Friday, June 06, 2008

The race to the bottom continues.

The dark side of globalisation
May 29th 2008
From The Economist print edition
Jobs come, but they soon go again

A DECADE ago, Samorin—a small town in western Slovakia, on the banks of the river Danube—was one of many good places in which to watch the effect of globalisation on central Europe. The town was full of cheap, experienced workers in need of jobs, with unemployment at 20%. Foreign investors duly arrived, notably Samsonite, an American luggage-maker, which set up a factory there in 1997. The town’s location helped, near a four-way border where Slovakia, Hungary, Austria and the Czech Republic meet in a cat’s cradle of big roads and railway lines. There are scores of similar towns across the region that attracted jobs from higher-cost, more highly regulated labour markets farther west.

Workers, trade unions and politicians in old Europe mourned each factory moving east. But, as a European Commission official explains off the record, such shifts were fully expected: offshoring "was the whole idea of enlargement". The process, though wrenching to some, made the European Union as a whole more competitive and spread the benefits of global trade to every corner of Europe.

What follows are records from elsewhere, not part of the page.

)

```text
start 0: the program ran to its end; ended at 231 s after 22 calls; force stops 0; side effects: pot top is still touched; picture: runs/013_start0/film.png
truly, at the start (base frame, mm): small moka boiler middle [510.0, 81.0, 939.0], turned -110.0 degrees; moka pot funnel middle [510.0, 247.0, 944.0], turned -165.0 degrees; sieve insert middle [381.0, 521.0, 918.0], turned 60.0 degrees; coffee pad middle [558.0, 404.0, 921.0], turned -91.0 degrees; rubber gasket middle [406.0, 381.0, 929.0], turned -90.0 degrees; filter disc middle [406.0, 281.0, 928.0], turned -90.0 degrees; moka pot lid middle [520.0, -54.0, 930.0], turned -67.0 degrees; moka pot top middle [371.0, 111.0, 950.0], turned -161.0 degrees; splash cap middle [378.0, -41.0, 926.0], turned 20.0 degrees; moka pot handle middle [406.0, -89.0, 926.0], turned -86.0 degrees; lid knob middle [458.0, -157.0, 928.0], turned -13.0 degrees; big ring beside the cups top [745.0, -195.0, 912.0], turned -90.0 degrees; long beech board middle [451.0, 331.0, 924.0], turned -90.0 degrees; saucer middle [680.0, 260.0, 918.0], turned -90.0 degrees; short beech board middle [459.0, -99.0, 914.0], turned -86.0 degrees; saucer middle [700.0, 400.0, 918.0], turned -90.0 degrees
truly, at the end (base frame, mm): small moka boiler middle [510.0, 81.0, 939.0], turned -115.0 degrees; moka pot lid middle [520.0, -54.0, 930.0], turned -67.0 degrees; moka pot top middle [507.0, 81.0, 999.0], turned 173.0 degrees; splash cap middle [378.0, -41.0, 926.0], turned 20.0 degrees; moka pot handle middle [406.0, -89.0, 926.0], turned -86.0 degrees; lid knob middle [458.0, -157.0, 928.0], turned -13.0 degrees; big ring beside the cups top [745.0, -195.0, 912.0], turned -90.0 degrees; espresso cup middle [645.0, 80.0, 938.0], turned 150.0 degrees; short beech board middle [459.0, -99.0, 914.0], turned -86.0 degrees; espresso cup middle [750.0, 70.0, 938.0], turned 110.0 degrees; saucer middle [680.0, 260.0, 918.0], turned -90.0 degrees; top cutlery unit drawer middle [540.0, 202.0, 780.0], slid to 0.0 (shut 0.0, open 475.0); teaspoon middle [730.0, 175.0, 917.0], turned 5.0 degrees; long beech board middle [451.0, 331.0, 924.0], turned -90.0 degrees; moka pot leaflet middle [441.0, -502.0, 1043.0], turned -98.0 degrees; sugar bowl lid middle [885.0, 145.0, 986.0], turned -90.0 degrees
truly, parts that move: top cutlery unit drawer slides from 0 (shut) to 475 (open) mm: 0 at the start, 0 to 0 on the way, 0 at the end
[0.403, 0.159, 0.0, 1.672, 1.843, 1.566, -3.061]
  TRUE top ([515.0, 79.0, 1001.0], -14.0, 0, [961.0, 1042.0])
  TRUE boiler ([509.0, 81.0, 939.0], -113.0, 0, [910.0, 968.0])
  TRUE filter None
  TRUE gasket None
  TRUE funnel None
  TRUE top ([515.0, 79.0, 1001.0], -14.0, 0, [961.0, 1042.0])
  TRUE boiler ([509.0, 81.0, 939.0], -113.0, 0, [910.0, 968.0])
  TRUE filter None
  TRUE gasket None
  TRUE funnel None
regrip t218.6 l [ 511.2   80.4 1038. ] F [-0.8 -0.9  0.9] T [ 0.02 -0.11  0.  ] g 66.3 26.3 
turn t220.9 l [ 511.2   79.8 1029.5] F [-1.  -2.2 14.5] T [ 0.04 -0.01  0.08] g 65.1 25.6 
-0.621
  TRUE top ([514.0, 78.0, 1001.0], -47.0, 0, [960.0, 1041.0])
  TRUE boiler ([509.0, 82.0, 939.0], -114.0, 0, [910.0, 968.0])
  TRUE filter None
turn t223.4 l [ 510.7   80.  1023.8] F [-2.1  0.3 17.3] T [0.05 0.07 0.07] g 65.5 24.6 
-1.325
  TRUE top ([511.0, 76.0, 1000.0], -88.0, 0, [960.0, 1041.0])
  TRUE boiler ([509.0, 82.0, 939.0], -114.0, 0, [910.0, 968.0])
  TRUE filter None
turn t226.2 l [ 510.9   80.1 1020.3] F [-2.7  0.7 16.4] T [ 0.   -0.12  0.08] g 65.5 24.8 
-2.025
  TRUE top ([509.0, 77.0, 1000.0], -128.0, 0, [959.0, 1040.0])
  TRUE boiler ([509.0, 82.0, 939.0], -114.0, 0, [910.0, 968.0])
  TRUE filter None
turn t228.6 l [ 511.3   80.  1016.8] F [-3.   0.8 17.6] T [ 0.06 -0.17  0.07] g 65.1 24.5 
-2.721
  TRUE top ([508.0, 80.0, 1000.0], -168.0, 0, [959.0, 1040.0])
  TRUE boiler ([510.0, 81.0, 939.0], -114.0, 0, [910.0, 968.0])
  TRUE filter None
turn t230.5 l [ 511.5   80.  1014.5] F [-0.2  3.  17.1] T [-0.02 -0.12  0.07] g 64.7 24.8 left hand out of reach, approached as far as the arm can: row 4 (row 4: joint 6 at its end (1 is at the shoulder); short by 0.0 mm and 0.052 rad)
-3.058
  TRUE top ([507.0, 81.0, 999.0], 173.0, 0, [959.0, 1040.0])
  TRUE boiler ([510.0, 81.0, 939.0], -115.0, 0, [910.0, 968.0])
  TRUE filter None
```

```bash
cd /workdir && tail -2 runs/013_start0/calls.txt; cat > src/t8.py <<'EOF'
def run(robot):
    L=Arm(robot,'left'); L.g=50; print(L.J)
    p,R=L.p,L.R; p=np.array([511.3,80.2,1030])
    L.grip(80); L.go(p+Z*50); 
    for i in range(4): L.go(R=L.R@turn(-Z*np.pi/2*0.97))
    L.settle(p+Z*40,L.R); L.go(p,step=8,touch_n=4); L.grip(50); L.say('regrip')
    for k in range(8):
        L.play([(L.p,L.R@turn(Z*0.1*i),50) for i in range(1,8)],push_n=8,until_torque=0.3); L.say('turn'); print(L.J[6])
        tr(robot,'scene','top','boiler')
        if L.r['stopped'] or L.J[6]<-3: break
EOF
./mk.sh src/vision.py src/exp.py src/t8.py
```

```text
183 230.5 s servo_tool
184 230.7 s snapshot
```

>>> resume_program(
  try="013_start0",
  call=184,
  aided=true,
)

So far, so familiar. But things have moved on in Samorin. Even though new investment and jobs are still arriving in Slovakia, and proximity still counts, this river town has already lost a factory to offshoring. Samsonite closed its plant in 2006, shedding all 350 staff and shifting production to China...

Now that they appear finished exploiting Eastern European workers, more jobs are moving to the backwaters of China and India, where no pesky EU laws exist. There was one interesting comment at the end of the article, though:

Günter Verheugen, now EU commissioner for enterprise and industry, has been touring some of the new member countries, urging governments to prepare for rising labour costs. The newcomers’ success was based on three things, says Mr Verheugen: cheap labour, skilled and motivated workers, and an existing industrial base. Now costs are rising but productivity is growing painfully slowly, from a low base. The newcomers face the same problem as Spain and Portugal did on entry: relying too heavily on foreign investors to bring technologies and jobs, rather than creating indigenous centres of research and development. In the longer term, if new EU members "cannot compete on costs, they have to compete on quality and innovation", says Mr Verheugen.

In other words, they need to stop relying on foreign job providers and - you guessed it - relocalize! Now why didn't we think of that?